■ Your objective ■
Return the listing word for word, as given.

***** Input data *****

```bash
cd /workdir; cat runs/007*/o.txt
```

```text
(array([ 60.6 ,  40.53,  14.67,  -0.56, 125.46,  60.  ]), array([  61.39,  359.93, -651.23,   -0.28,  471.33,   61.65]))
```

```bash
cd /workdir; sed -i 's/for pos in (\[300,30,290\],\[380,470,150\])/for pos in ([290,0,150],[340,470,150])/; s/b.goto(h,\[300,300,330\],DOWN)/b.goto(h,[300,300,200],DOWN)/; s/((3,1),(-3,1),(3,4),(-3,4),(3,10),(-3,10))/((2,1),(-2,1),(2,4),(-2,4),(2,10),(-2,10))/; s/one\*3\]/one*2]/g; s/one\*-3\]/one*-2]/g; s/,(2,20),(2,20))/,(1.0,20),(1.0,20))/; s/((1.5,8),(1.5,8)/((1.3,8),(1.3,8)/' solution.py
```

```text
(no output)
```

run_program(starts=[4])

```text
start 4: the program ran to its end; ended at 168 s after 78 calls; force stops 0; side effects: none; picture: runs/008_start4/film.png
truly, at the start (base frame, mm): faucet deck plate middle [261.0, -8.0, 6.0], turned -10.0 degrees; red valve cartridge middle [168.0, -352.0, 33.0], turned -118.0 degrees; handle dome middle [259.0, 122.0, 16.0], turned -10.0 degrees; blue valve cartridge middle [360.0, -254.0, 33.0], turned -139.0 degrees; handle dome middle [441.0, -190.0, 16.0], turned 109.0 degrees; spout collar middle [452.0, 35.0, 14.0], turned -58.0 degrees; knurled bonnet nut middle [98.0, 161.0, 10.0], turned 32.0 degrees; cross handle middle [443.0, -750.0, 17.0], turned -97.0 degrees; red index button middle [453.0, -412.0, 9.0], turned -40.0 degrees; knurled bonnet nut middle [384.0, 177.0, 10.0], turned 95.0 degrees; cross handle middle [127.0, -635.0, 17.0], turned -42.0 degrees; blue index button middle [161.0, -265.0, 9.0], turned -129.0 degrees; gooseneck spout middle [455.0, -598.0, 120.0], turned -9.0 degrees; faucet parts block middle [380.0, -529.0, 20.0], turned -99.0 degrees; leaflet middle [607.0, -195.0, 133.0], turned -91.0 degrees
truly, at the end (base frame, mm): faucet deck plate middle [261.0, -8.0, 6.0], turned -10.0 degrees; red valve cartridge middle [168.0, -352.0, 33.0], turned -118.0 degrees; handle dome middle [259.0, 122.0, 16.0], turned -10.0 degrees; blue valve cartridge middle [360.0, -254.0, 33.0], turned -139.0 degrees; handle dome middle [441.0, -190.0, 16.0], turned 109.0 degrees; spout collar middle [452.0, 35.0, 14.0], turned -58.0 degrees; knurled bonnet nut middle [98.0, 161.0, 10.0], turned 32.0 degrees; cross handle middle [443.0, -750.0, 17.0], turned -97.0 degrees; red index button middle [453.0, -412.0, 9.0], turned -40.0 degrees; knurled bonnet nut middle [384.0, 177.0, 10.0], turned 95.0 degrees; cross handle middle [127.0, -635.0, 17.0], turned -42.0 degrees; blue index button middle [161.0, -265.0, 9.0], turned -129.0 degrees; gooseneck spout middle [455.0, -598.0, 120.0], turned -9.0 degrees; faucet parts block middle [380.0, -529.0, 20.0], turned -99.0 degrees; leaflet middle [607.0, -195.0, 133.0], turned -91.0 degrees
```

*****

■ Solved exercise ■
```bash
cd /workdir; cat runs/007*/o.txt
```

```text
(array([ 60.6 ,  40.53,  14.67,  -0.56, 125.46,  60.  ]), array([  61.39,  359.93, -651.23,   -0.28,  471.33,   61.65]))
```

```bash
cd /workdir; sed -i 's/for pos in (\[300,30,290\],\[380,470,150\])/for pos in ([290,0,150],[340,470,150])/; s/b.goto(h,\[300,300,330\],DOWN)/b.goto(h,[300,300,200],DOWN)/; s/((3,1),(-3,1),(3,4),(-3,4),(3,10),(-3,10))/((2,1),(-2,1),(2,4),(-2,4),(2,10),(-2,10))/; s/one\*3\]/one*2]/g; s/one\*-3\]/one*-2]/g; s/,(2,20),(2,20))/,(1.0,20),(1.0,20))/; s/((1.5,8),(1.5,8)/((1.3,8),(1.3,8)/' solution.py
```

```text
(no output)
```

run_program(starts=[4])

```text
start 4: the program ran to its end; ended at 168 s after 78 calls; force stops 0; side effects: none; picture: runs/008_start4/film.png
truly, at the start (base frame, mm): faucet deck plate middle [261.0, -8.0, 6.0], turned -10.0 degrees; red valve cartridge middle [168.0, -352.0, 33.0], turned -118.0 degrees; handle dome middle [259.0, 122.0, 16.0], turned -10.0 degrees; blue valve cartridge middle [360.0, -254.0, 33.0], turned -139.0 degrees; handle dome middle [441.0, -190.0, 16.0], turned 109.0 degrees; spout collar middle [452.0, 35.0, 14.0], turned -58.0 degrees; knurled bonnet nut middle [98.0, 161.0, 10.0], turned 32.0 degrees; cross handle middle [443.0, -750.0, 17.0], turned -97.0 degrees; red index button middle [453.0, -412.0, 9.0], turned -40.0 degrees; knurled bonnet nut middle [384.0, 177.0, 10.0], turned 95.0 degrees; cross handle middle [127.0, -635.0, 17.0], turned -42.0 degrees; blue index button middle [161.0, -265.0, 9.0], turned -129.0 degrees; gooseneck spout middle [455.0, -598.0, 120.0], turned -9.0 degrees; faucet parts block middle [380.0, -529.0, 20.0], turned -99.0 degrees; leaflet middle [607.0, -195.0, 133.0], turned -91.0 degrees
truly, at the end (base frame, mm): faucet deck plate middle [261.0, -8.0, 6.0], turned -10.0 degrees; red valve cartridge middle [168.0, -352.0, 33.0], turned -118.0 degrees; handle dome middle [259.0, 122.0, 16.0], turned -10.0 degrees; blue valve cartridge middle [360.0, -254.0, 33.0], turned -139.0 degrees; handle dome middle [441.0, -190.0, 16.0], turned 109.0 degrees; spout collar middle [452.0, 35.0, 14.0], turned -58.0 degrees; knurled bonnet nut middle [98.0, 161.0, 10.0], turned 32.0 degrees; cross handle middle [443.0, -750.0, 17.0], turned -97.0 degrees; red index button middle [453.0, -412.0, 9.0], turned -40.0 degrees; knurled bonnet nut middle [384.0, 177.0, 10.0], turned 95.0 degrees; cross handle middle [127.0, -635.0, 17.0], turned -42.0 degrees; blue index button middle [161.0, -265.0, 9.0], turned -129.0 degrees; gooseneck spout middle [455.0, -598.0, 120.0], turned -9.0 degrees; faucet parts block middle [380.0, -529.0, 20.0], turned -99.0 degrees; leaflet middle [607.0, -195.0, 133.0], turned -91.0 degrees
```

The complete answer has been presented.